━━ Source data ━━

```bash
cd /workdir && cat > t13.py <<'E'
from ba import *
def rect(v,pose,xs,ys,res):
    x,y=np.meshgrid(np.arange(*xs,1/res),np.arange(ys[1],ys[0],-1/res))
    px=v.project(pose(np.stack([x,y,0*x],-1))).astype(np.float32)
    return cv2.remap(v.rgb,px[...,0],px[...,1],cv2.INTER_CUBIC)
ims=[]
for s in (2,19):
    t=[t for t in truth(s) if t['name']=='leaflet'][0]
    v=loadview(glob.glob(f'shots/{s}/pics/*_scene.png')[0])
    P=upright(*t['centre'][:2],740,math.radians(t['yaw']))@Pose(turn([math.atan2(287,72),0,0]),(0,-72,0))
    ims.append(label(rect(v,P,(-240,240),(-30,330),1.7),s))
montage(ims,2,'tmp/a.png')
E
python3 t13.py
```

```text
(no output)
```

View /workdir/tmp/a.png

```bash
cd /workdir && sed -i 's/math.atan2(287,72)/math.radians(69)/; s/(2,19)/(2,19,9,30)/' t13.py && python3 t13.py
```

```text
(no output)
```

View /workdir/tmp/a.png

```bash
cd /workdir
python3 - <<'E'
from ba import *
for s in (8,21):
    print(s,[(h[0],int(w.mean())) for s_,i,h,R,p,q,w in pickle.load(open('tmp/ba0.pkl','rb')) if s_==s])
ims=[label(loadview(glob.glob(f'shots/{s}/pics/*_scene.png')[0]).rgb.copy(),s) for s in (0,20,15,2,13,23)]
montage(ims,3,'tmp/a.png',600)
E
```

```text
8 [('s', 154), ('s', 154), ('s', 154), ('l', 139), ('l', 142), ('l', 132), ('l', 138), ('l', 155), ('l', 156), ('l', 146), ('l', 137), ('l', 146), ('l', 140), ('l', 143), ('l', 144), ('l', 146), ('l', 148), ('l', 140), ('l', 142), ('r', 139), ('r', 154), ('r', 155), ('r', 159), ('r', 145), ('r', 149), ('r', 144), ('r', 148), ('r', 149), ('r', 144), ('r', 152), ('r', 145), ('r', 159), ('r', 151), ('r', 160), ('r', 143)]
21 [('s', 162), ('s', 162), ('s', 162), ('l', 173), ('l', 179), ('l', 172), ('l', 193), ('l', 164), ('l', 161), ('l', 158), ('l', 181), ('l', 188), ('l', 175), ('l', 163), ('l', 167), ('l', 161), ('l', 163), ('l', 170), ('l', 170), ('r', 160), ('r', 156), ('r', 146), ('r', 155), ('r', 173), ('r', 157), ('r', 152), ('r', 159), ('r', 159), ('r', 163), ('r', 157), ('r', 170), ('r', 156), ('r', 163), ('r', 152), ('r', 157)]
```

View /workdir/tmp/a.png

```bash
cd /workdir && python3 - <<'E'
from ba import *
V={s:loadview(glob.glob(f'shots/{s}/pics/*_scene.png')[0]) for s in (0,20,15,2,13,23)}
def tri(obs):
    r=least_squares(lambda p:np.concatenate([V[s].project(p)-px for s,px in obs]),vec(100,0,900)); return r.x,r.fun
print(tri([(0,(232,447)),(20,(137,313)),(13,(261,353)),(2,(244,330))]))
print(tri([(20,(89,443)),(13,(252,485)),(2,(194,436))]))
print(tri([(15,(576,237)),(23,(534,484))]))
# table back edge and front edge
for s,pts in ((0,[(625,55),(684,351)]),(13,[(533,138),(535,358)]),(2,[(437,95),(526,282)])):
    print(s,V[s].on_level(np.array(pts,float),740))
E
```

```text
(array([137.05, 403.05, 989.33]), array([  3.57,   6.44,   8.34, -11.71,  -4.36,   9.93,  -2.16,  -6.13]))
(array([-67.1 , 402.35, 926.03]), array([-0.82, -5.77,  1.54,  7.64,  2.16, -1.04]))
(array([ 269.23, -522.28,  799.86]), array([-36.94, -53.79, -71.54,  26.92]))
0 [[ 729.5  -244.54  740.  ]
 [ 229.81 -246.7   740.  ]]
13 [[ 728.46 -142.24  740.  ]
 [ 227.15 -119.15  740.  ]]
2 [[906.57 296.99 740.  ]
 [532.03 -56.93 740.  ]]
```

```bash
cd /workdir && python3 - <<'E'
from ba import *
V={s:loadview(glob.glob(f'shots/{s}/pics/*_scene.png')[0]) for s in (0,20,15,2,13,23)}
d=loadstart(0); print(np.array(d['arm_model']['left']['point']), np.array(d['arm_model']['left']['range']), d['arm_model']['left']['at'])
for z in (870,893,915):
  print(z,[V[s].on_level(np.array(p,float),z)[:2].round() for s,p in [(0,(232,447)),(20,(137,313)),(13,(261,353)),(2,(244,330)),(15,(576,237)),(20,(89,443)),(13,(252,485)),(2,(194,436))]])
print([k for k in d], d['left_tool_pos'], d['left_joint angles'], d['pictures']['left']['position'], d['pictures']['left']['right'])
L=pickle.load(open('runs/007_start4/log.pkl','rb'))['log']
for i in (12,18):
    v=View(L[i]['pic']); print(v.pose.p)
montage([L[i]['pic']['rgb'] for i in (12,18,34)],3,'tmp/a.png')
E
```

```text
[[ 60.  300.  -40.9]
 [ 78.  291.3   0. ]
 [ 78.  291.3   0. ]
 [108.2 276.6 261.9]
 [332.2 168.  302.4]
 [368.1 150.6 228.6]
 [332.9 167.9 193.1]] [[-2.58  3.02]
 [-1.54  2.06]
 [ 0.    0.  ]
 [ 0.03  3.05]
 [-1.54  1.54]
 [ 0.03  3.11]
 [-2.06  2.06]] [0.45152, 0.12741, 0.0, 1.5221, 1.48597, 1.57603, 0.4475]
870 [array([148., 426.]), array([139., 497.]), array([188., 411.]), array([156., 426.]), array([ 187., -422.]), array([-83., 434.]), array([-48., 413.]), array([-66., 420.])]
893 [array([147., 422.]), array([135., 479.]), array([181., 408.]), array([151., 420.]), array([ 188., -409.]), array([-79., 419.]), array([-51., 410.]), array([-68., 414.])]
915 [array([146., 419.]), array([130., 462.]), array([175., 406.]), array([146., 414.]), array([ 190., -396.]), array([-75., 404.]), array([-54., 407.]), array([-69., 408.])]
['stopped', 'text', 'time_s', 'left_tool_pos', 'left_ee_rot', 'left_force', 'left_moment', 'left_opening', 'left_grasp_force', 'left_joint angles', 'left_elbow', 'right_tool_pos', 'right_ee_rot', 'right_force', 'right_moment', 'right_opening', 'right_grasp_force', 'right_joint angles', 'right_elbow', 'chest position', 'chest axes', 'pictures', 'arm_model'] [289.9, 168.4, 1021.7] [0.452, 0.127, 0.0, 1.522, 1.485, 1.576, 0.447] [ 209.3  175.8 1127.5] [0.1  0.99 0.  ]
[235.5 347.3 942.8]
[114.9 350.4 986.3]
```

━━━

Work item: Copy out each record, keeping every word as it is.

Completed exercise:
```bash
cd /workdir && cat > t13.py <<'E'
from ba import *
def rect(v,pose,xs,ys,res):
    x,y=np.meshgrid(np.arange(*xs,1/res),np.arange(ys[1],ys[0],-1/res))
    px=v.project(pose(np.stack([x,y,0*x],-1))).astype(np.float32)
    return cv2.remap(v.rgb,px[...,0],px[...,1],cv2.INTER_CUBIC)
ims=[]
for s in (2,19):
    t=[t for t in truth(s) if t['name']=='leaflet'][0]
    v=loadview(glob.glob(f'shots/{s}/pics/*_scene.png')[0])
    P=upright(*t['centre'][:2],740,math.radians(t['yaw']))@Pose(turn([math.atan2(287,72),0,0]),(0,-72,0))
    ims.append(label(rect(v,P,(-240,240),(-30,330),1.7),s))
montage(ims,2,'tmp/a.png')
E
python3 t13.py
```

```text
(no output)
```

View /workdir/tmp/a.png

```bash
cd /workdir && sed -i 's/math.atan2(287,72)/math.radians(69)/; s/(2,19)/(2,19,9,30)/' t13.py && python3 t13.py
```

```text
(no output)
```

View /workdir/tmp/a.png

```bash
cd /workdir
python3 - <<'E'
from ba import *
for s in (8,21):
    print(s,[(h[0],int(w.mean())) for s_,i,h,R,p,q,w in pickle.load(open('tmp/ba0.pkl','rb')) if s_==s])
ims=[label(loadview(glob.glob(f'shots/{s}/pics/*_scene.png')[0]).rgb.copy(),s) for s in (0,20,15,2,13,23)]
montage(ims,3,'tmp/a.png',600)
E
```

```text
8 [('s', 154), ('s', 154), ('s', 154), ('l', 139), ('l', 142), ('l', 132), ('l', 138), ('l', 155), ('l', 156), ('l', 146), ('l', 137), ('l', 146), ('l', 140), ('l', 143), ('l', 144), ('l', 146), ('l', 148), ('l', 140), ('l', 142), ('r', 139), ('r', 154), ('r', 155), ('r', 159), ('r', 145), ('r', 149), ('r', 144), ('r', 148), ('r', 149), ('r', 144), ('r', 152), ('r', 145), ('r', 159), ('r', 151), ('r', 160), ('r', 143)]
21 [('s', 162), ('s', 162), ('s', 162), ('l', 173), ('l', 179), ('l', 172), ('l', 193), ('l', 164), ('l', 161), ('l', 158), ('l', 181), ('l', 188), ('l', 175), ('l', 163), ('l', 167), ('l', 161), ('l', 163), ('l', 170), ('l', 170), ('r', 160), ('r', 156), ('r', 146), ('r', 155), ('r', 173), ('r', 157), ('r', 152), ('r', 159), ('r', 159), ('r', 163), ('r', 157), ('r', 170), ('r', 156), ('r', 163), ('r', 152), ('r', 157)]
```

View /workdir/tmp/a.png

```bash
cd /workdir && python3 - <<'E'
from ba import *
V={s:loadview(glob.glob(f'shots/{s}/pics/*_scene.png')[0]) for s in (0,20,15,2,13,23)}
def tri(obs):
    r=least_squares(lambda p:np.concatenate([V[s].project(p)-px for s,px in obs]),vec(100,0,900)); return r.x,r.fun
print(tri([(0,(232,447)),(20,(137,313)),(13,(261,353)),(2,(244,330))]))
print(tri([(20,(89,443)),(13,(252,485)),(2,(194,436))]))
print(tri([(15,(576,237)),(23,(534,484))]))
# table back edge and front edge
for s,pts in ((0,[(625,55),(684,351)]),(13,[(533,138),(535,358)]),(2,[(437,95),(526,282)])):
    print(s,V[s].on_level(np.array(pts,float),740))
E
```

```text
(array([137.05, 403.05, 989.33]), array([  3.57,   6.44,   8.34, -11.71,  -4.36,   9.93,  -2.16,  -6.13]))
(array([-67.1 , 402.35, 926.03]), array([-0.82, -5.77,  1.54,  7.64,  2.16, -1.04]))
(array([ 269.23, -522.28,  799.86]), array([-36.94, -53.79, -71.54,  26.92]))
0 [[ 729.5  -244.54  740.  ]
 [ 229.81 -246.7   740.  ]]
13 [[ 728.46 -142.24  740.  ]
 [ 227.15 -119.15  740.  ]]
2 [[906.57 296.99 740.  ]
 [532.03 -56.93 740.  ]]
```

```bash
cd /workdir && python3 - <<'E'
from ba import *
V={s:loadview(glob.glob(f'shots/{s}/pics/*_scene.png')[0]) for s in (0,20,15,2,13,23)}
d=loadstart(0); print(np.array(d['arm_model']['left']['point']), np.array(d['arm_model']['left']['range']), d['arm_model']['left']['at'])
for z in (870,893,915):
  print(z,[V[s].on_level(np.array(p,float),z)[:2].round() for s,p in [(0,(232,447)),(20,(137,313)),(13,(261,353)),(2,(244,330)),(15,(576,237)),(20,(89,443)),(13,(252,485)),(2,(194,436))]])
print([k for k in d], d['left_tool_pos'], d['left_joint angles'], d['pictures']['left']['position'], d['pictures']['left']['right'])
L=pickle.load(open('runs/007_start4/log.pkl','rb'))['log']
for i in (12,18):
    v=View(L[i]['pic']); print(v.pose.p)
montage([L[i]['pic']['rgb'] for i in (12,18,34)],3,'tmp/a.png')
E
```

```text
[[ 60.  300.  -40.9]
 [ 78.  291.3   0. ]
 [ 78.  291.3   0. ]
 [108.2 276.6 261.9]
 [332.2 168.  302.4]
 [368.1 150.6 228.6]
 [332.9 167.9 193.1]] [[-2.58  3.02]
 [-1.54  2.06]
 [ 0.    0.  ]
 [ 0.03  3.05]
 [-1.54  1.54]
 [ 0.03  3.11]
 [-2.06  2.06]] [0.45152, 0.12741, 0.0, 1.5221, 1.48597, 1.57603, 0.4475]
870 [array([148., 426.]), array([139., 497.]), array([188., 411.]), array([156., 426.]), array([ 187., -422.]), array([-83., 434.]), array([-48., 413.]), array([-66., 420.])]
893 [array([147., 422.]), array([135., 479.]), array([181., 408.]), array([151., 420.]), array([ 188., -409.]), array([-79., 419.]), array([-51., 410.]), array([-68., 414.])]
915 [array([146., 419.]), array([130., 462.]), array([175., 406.]), array([146., 414.]), array([ 190., -396.]), array([-75., 404.]), array([-54., 407.]), array([-69., 408.])]
['stopped', 'text', 'time_s', 'left_tool_pos', 'left_ee_rot', 'left_force', 'left_moment', 'left_opening', 'left_grasp_force', 'left_joint angles', 'left_elbow', 'right_tool_pos', 'right_ee_rot', 'right_force', 'right_moment', 'right_opening', 'right_grasp_force', 'right_joint angles', 'right_elbow', 'chest position', 'chest axes', 'pictures', 'arm_model'] [289.9, 168.4, 1021.7] [0.452, 0.127, 0.0, 1.522, 1.485, 1.576, 0.447] [ 209.3  175.8 1127.5] [0.1  0.99 0.  ]
[235.5 347.3 942.8]
[114.9 350.4 986.3]
```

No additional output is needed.